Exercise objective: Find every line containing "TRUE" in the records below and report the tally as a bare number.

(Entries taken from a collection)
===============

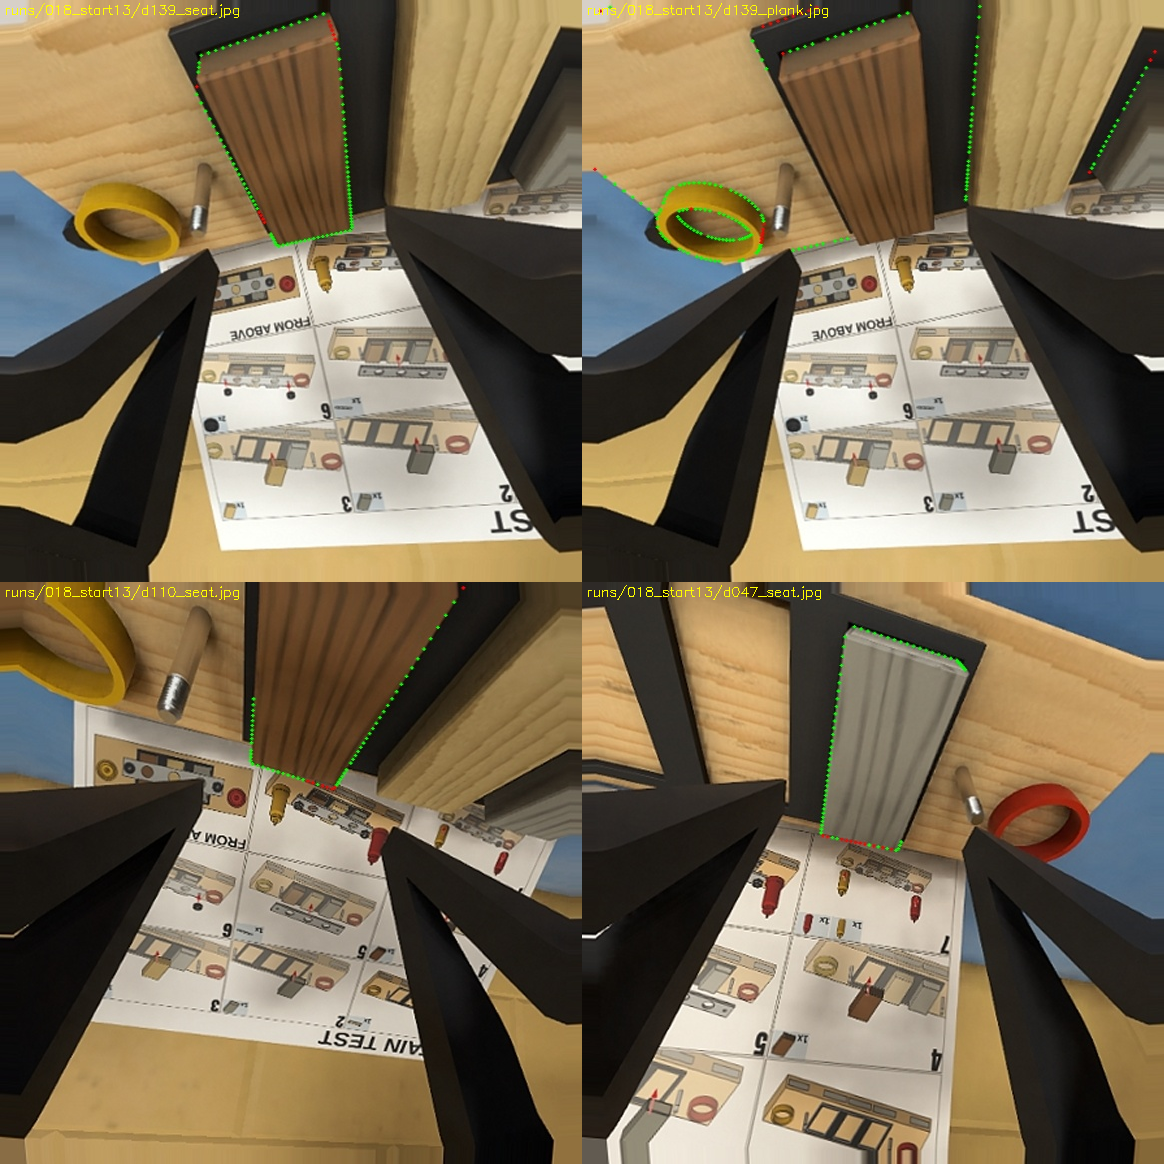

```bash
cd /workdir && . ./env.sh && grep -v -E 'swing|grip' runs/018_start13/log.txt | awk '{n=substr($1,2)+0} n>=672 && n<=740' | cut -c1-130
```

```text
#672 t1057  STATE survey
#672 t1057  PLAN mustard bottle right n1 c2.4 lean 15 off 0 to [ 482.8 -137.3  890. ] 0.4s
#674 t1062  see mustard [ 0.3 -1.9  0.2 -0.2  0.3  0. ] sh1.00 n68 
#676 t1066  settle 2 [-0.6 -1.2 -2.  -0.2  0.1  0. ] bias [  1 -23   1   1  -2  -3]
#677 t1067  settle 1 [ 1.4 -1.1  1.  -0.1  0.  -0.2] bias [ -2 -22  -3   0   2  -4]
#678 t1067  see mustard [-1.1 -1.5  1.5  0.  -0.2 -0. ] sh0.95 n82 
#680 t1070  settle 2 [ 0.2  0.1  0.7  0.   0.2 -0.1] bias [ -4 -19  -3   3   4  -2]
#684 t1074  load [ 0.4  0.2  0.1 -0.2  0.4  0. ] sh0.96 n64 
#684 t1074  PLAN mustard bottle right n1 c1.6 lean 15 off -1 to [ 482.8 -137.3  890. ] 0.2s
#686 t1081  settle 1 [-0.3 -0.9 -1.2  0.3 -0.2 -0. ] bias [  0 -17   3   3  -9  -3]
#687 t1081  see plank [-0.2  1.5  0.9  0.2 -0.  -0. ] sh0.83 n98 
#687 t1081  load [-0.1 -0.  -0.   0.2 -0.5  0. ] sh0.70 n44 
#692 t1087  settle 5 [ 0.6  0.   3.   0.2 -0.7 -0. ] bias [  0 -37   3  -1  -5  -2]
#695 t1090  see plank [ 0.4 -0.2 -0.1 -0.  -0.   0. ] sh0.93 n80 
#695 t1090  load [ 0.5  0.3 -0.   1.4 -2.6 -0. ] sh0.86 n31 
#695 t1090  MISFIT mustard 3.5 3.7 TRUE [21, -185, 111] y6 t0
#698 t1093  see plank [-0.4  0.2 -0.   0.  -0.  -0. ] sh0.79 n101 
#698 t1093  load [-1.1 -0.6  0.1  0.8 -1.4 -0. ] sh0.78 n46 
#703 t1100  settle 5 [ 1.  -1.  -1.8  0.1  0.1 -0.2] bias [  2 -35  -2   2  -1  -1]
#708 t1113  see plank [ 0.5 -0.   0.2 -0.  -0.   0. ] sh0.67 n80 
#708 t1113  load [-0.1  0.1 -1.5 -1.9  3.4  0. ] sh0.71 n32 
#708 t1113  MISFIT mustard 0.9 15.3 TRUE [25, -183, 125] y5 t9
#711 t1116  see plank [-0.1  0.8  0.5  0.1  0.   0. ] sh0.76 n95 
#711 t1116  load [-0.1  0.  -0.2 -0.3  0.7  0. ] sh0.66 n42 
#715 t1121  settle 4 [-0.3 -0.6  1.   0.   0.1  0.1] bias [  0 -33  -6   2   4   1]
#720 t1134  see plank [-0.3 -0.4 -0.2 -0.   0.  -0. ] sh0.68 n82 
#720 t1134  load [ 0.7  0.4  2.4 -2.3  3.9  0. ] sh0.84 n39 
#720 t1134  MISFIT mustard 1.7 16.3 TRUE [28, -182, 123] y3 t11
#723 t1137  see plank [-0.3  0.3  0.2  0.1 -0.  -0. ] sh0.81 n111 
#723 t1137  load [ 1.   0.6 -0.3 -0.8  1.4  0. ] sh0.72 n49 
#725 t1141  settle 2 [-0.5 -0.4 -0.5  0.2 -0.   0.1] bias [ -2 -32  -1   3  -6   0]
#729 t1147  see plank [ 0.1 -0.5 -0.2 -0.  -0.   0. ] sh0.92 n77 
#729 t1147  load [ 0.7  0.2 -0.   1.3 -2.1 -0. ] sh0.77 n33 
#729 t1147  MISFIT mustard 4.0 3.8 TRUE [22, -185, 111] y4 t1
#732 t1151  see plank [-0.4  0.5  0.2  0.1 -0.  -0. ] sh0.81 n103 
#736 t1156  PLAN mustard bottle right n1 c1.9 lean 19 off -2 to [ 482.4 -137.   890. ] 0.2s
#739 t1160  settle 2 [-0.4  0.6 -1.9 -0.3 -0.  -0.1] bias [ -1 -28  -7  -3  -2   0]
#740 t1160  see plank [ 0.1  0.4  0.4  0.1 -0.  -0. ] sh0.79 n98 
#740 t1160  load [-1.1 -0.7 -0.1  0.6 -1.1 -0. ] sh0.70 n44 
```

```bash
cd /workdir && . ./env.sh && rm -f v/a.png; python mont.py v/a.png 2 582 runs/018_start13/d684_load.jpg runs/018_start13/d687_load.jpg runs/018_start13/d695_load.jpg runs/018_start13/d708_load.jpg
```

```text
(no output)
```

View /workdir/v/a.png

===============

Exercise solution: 4